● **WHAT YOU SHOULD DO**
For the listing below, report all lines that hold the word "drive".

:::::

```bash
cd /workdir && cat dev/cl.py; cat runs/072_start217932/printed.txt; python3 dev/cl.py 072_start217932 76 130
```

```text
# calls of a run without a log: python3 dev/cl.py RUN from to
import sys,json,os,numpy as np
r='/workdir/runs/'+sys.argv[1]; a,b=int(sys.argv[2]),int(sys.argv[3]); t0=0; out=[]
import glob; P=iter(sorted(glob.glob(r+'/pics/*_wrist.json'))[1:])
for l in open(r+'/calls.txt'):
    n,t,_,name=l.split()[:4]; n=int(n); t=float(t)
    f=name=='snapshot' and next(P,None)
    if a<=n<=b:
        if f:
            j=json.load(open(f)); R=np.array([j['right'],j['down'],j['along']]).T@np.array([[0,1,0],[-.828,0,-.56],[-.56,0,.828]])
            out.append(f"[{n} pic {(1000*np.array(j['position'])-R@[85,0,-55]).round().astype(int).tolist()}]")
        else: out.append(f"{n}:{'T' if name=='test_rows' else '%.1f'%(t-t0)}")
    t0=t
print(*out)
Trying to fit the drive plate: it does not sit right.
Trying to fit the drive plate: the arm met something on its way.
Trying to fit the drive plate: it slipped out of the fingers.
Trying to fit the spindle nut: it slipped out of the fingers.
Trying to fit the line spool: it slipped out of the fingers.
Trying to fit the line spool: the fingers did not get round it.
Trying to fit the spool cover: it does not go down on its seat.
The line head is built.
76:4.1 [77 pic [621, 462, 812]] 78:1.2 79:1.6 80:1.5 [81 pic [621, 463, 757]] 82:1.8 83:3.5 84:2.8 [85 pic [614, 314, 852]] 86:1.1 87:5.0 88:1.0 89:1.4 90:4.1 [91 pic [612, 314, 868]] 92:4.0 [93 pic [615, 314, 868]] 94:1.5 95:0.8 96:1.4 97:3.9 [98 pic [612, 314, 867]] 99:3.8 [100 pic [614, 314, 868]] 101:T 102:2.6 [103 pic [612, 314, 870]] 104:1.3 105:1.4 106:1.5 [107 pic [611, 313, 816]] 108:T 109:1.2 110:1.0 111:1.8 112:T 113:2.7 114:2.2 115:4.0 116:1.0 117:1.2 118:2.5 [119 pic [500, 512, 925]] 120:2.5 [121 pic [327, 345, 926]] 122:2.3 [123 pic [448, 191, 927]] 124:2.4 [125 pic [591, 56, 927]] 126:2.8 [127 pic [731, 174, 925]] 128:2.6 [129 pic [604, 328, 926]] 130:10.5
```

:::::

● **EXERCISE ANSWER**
Trying to fit the drive plate: it does not sit right.
Trying to fit the drive plate: the arm met something on its way.
Trying to fit the drive plate: it slipped out of the fingers.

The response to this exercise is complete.